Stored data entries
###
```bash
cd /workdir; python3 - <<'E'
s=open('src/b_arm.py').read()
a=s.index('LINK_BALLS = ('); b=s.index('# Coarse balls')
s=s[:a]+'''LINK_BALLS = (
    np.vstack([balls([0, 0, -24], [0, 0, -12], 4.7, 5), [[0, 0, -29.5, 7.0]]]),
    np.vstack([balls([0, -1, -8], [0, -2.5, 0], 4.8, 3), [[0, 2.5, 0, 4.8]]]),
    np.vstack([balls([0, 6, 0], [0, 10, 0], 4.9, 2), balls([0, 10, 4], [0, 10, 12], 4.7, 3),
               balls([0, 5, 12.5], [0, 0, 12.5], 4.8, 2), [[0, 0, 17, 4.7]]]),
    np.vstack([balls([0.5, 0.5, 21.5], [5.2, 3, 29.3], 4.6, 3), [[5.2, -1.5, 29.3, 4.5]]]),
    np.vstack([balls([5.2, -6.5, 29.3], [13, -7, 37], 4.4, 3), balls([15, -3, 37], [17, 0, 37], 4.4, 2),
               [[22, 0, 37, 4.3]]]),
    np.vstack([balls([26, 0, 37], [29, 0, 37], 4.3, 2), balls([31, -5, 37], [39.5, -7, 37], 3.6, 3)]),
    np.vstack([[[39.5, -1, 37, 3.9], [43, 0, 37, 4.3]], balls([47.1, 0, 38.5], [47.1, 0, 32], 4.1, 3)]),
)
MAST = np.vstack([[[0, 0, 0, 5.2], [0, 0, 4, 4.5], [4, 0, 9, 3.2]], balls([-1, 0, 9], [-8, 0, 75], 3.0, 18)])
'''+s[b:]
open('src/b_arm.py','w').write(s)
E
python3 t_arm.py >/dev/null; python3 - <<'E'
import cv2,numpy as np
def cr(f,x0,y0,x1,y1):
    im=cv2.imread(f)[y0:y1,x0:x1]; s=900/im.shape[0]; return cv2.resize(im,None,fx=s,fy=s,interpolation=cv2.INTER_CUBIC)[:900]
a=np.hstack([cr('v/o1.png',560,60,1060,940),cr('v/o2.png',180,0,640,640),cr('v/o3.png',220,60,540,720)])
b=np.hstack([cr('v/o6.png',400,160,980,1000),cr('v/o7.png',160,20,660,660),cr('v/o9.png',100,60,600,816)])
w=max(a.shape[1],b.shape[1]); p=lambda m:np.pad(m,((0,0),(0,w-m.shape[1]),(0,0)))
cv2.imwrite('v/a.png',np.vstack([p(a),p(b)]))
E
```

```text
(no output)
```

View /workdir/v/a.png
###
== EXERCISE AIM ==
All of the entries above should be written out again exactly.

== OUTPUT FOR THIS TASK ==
```bash
cd /workdir; python3 - <<'E'
s=open('src/b_arm.py').read()
a=s.index('LINK_BALLS = ('); b=s.index('# Coarse balls')
s=s[:a]+'''LINK_BALLS = (
    np.vstack([balls([0, 0, -24], [0, 0, -12], 4.7, 5), [[0, 0, -29.5, 7.0]]]),
    np.vstack([balls([0, -1, -8], [0, -2.5, 0], 4.8, 3), [[0, 2.5, 0, 4.8]]]),
    np.vstack([balls([0, 6, 0], [0, 10, 0], 4.9, 2), balls([0, 10, 4], [0, 10, 12], 4.7, 3),
               balls([0, 5, 12.5], [0, 0, 12.5], 4.8, 2), [[0, 0, 17, 4.7]]]),
    np.vstack([balls([0.5, 0.5, 21.5], [5.2, 3, 29.3], 4.6, 3), [[5.2, -1.5, 29.3, 4.5]]]),
    np.vstack([balls([5.2, -6.5, 29.3], [13, -7, 37], 4.4, 3), balls([15, -3, 37], [17, 0, 37], 4.4, 2),
               [[22, 0, 37, 4.3]]]),
    np.vstack([balls([26, 0, 37], [29, 0, 37], 4.3, 2), balls([31, -5, 37], [39.5, -7, 37], 3.6, 3)]),
    np.vstack([[[39.5, -1, 37, 3.9], [43, 0, 37, 4.3]], balls([47.1, 0, 38.5], [47.1, 0, 32], 4.1, 3)]),
)
MAST = np.vstack([[[0, 0, 0, 5.2], [0, 0, 4, 4.5], [4, 0, 9, 3.2]], balls([-1, 0, 9], [-8, 0, 75], 3.0, 18)])
'''+s[b:]
open('src/b_arm.py','w').write(s)
E
python3 t_arm.py >/dev/null; python3 - <<'E'
import cv2,numpy as np
def cr(f,x0,y0,x1,y1):
    im=cv2.imread(f)[y0:y1,x0:x1]; s=900/im.shape[0]; return cv2.resize(im,None,fx=s,fy=s,interpolation=cv2.INTER_CUBIC)[:900]
a=np.hstack([cr('v/o1.png',560,60,1060,940),cr('v/o2.png',180,0,640,640),cr('v/o3.png',220,60,540,720)])
b=np.hstack([cr('v/o6.png',400,160,980,1000),cr('v/o7.png',160,20,660,660),cr('v/o9.png',100,60,600,816)])
w=max(a.shape[1],b.shape[1]); p=lambda m:np.pad(m,((0,0),(0,w-m.shape[1]),(0,0)))
cv2.imwrite('v/a.png',np.vstack([p(a),p(b)]))
E
```

```text
(no output)
```

View /workdir/v/a.png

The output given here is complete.